Como todo carnicero que se precie de tal, su fortaleza inexpugnable, su territorio sagrado, era el mostrador. Ahí mandaba él y en esa trinchera no se jodía.
Anglada tenía un mostrador de chapa. Y hacía un tiempo debía padecer a una señora mayor que lo tenía podrido pues cada vez que iba a comprar le tocaba toda la carne que estaba expuesta sobre el mostrador. Ni un corte dejaba sin pasarle su mano pulposa, sus dedos regordetes, como si testeara la calidad de la vaca al tacto. Un día Anglada se cansó y no se anduvo con vueltas: electrificó al mostrador. Tras la descarga que hizo retroceder de un brinco a la clienta, quien enmudeció pálida del susto, el carnicero se disculpó alegando que su carne era tan buena que aun parecía registrar los últimos estertores de vida de la media res antes de que se los clientes se la llevaran envuelta en el diario de ayer.

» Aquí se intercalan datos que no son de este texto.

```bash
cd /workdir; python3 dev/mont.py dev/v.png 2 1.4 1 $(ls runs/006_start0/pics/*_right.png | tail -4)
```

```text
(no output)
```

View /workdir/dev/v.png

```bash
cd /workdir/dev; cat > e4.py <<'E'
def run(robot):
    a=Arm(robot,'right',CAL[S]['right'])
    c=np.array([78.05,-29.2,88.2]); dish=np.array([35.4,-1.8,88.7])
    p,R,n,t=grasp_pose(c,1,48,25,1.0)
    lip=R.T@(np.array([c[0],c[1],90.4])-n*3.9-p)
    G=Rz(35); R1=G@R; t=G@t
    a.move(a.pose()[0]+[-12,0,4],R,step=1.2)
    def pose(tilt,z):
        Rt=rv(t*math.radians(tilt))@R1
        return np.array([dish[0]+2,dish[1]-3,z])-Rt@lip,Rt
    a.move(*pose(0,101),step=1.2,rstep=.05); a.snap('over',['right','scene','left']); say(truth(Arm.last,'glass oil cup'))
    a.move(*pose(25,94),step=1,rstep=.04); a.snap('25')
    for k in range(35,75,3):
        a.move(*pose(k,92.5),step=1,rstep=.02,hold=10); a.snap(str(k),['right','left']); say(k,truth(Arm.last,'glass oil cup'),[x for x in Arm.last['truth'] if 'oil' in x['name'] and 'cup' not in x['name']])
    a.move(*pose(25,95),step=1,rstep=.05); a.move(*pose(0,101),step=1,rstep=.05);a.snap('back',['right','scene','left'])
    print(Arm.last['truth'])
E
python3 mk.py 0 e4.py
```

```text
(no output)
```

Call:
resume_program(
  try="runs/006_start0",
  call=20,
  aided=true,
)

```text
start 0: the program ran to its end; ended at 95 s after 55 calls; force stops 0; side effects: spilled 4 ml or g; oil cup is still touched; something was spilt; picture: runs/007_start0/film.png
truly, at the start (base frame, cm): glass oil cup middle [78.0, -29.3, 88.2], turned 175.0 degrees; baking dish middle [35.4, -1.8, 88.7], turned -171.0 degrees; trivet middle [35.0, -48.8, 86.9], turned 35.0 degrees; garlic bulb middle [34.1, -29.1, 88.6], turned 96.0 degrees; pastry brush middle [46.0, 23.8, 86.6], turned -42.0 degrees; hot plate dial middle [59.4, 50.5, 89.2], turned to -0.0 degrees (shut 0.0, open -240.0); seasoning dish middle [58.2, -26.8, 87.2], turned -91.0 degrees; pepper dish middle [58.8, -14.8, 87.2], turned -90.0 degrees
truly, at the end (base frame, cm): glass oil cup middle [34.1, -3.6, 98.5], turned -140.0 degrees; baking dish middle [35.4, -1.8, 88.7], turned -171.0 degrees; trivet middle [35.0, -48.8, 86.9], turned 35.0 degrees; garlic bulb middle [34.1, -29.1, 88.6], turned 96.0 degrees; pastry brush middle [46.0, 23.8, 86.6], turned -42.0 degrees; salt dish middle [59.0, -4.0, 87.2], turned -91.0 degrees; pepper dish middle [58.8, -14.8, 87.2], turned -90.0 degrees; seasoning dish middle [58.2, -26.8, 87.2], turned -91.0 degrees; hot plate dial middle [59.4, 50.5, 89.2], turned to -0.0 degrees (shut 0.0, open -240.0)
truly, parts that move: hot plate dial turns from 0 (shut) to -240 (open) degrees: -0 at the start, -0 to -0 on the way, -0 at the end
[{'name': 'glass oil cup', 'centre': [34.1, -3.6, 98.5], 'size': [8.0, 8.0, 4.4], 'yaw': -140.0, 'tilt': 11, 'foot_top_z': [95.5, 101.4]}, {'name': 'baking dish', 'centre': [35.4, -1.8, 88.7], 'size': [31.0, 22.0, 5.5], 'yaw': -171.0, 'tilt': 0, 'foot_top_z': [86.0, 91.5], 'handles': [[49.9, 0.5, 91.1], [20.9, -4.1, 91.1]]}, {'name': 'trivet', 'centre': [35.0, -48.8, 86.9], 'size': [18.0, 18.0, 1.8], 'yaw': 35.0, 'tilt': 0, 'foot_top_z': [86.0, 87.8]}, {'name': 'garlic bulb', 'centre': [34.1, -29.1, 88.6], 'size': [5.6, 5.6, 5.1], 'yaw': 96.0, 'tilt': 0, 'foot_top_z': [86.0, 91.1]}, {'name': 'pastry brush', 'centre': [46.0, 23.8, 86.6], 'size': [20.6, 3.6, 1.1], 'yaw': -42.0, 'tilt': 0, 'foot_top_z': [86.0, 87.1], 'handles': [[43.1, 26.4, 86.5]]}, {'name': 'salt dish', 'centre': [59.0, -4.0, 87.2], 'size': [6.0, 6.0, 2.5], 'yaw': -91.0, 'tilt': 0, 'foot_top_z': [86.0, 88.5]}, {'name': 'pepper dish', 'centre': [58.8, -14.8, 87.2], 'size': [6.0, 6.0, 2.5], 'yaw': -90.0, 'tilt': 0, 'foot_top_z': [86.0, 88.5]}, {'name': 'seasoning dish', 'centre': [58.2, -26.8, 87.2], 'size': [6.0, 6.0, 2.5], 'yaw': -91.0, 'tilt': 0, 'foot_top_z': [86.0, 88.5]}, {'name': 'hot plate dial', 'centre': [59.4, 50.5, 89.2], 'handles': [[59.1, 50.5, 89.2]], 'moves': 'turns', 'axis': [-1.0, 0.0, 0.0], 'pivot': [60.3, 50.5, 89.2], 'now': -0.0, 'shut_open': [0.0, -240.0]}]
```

Dejo para el final lo mejor. Hace algo así como cincuenta años en la Avenida de los Tilos había una carnicería muy conocida: lo de Ochoa. El carnicero era famoso porque a la hora de pesar la carne colocaba el cuchillo entre el plato y el apoya plato con el mango hacia su barriga, con lo cual la cuchilla era pesada junto con la carne... Una avivada que no siempre le salía bien...
Recordé a estos viejos carniceros de otrora porque ayer, detenido por un semáforo rojo, vi una carnicería como las presentan ahora, al estilo carnicería-boutique. El nombre de fantasía también correspondía al lenguaje comercial de este tiempo: Punto Carne. El slogan me llamó la atención: "La tierna seducción", decía. Bastante menos bizarro que el slogan fatal que supo exhibir la pizarra de una carnicería de Villa Italia, inspirado de puño y letra por el carnicero que la atendía: "La carne es débil, sobre todo la nalga". En fin.